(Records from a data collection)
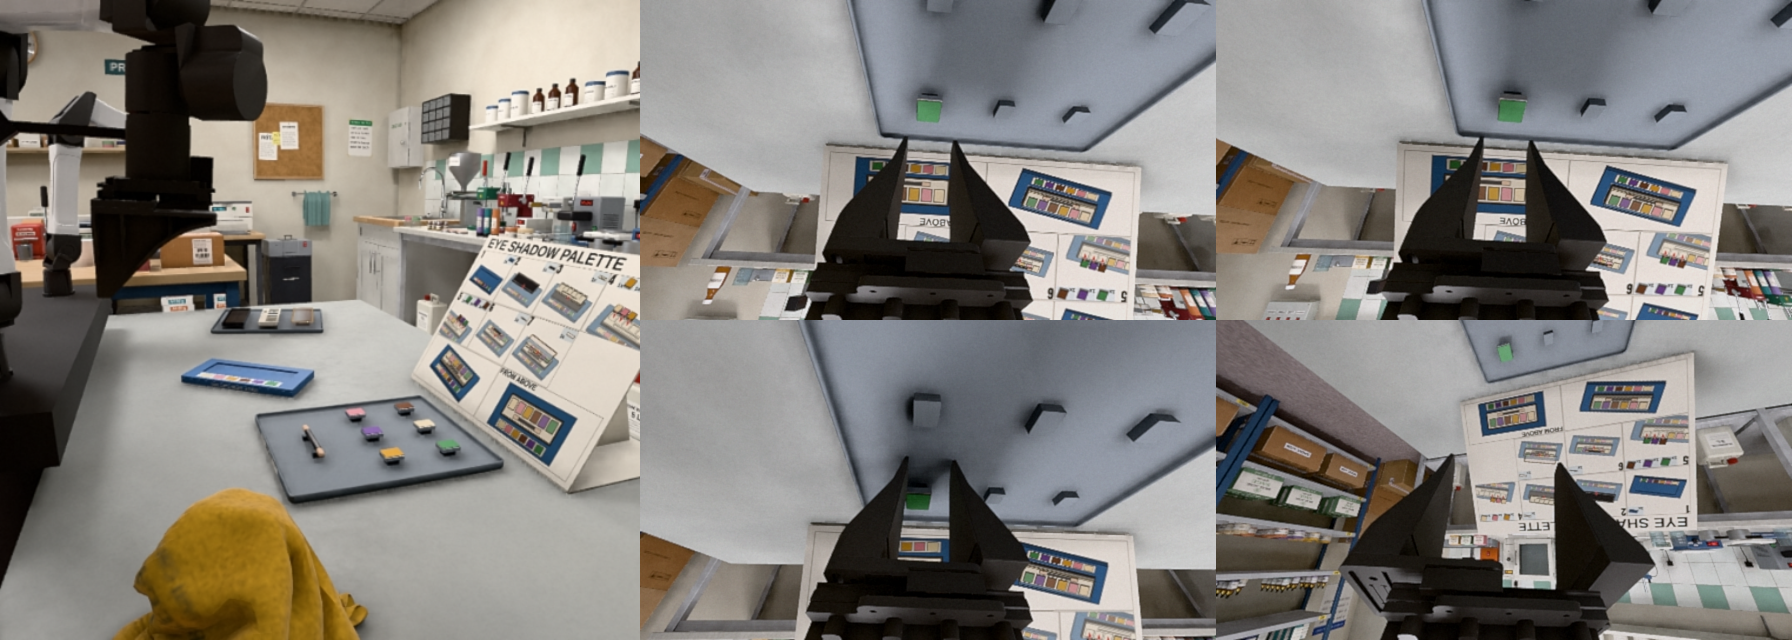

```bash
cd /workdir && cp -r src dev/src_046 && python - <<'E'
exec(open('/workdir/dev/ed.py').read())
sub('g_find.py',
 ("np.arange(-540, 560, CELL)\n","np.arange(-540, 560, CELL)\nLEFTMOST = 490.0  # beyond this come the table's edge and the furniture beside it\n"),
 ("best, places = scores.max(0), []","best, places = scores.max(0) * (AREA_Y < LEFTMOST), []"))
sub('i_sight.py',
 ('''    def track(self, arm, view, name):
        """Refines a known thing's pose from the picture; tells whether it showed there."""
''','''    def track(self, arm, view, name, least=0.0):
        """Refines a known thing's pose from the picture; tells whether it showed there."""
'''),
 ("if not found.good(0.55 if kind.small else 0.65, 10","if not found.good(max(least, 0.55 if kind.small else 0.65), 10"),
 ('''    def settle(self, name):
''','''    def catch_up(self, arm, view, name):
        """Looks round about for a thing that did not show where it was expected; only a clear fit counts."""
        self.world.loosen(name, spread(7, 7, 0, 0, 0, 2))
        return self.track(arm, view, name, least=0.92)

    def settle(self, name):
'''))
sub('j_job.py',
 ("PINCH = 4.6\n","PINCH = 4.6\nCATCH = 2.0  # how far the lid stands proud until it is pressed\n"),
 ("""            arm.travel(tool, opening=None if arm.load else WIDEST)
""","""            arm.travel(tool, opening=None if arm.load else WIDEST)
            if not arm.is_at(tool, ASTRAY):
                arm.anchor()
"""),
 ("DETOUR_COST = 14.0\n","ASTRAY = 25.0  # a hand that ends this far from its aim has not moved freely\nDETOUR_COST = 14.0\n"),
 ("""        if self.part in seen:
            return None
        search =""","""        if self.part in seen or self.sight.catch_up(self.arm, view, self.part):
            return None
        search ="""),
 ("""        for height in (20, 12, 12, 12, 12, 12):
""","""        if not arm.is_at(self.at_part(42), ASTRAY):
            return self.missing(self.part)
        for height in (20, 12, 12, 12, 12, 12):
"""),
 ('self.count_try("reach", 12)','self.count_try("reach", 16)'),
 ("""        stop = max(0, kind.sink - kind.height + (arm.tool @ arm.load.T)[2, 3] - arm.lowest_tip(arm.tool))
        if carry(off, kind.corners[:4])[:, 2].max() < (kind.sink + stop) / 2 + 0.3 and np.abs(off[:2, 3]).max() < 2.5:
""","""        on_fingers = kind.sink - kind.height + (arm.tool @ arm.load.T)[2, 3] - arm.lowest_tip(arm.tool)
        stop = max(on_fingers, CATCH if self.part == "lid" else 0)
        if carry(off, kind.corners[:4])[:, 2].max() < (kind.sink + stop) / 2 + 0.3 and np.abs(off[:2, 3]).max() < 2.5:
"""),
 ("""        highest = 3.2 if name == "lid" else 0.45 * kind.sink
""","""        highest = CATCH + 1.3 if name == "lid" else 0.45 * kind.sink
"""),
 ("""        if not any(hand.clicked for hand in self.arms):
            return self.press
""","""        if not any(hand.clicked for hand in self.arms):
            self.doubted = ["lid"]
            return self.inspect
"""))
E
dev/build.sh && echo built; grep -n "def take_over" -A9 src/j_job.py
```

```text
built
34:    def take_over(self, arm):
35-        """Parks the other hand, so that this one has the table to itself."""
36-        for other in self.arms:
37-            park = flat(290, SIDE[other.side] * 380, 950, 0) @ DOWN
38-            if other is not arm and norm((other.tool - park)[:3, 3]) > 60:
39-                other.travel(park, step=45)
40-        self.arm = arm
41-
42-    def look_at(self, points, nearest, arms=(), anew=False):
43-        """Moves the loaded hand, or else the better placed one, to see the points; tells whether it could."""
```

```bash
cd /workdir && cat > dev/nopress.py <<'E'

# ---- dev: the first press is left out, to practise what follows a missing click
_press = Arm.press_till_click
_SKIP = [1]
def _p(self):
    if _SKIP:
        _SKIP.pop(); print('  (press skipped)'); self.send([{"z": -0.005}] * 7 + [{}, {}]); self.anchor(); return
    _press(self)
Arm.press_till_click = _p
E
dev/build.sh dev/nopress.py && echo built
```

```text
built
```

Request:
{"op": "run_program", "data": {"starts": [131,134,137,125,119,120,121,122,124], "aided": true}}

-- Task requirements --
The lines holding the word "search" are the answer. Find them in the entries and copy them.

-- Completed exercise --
        search =""","""        if self.part in seen or self.sight.catch_up(self.arm, view, self.part):
        search ="""),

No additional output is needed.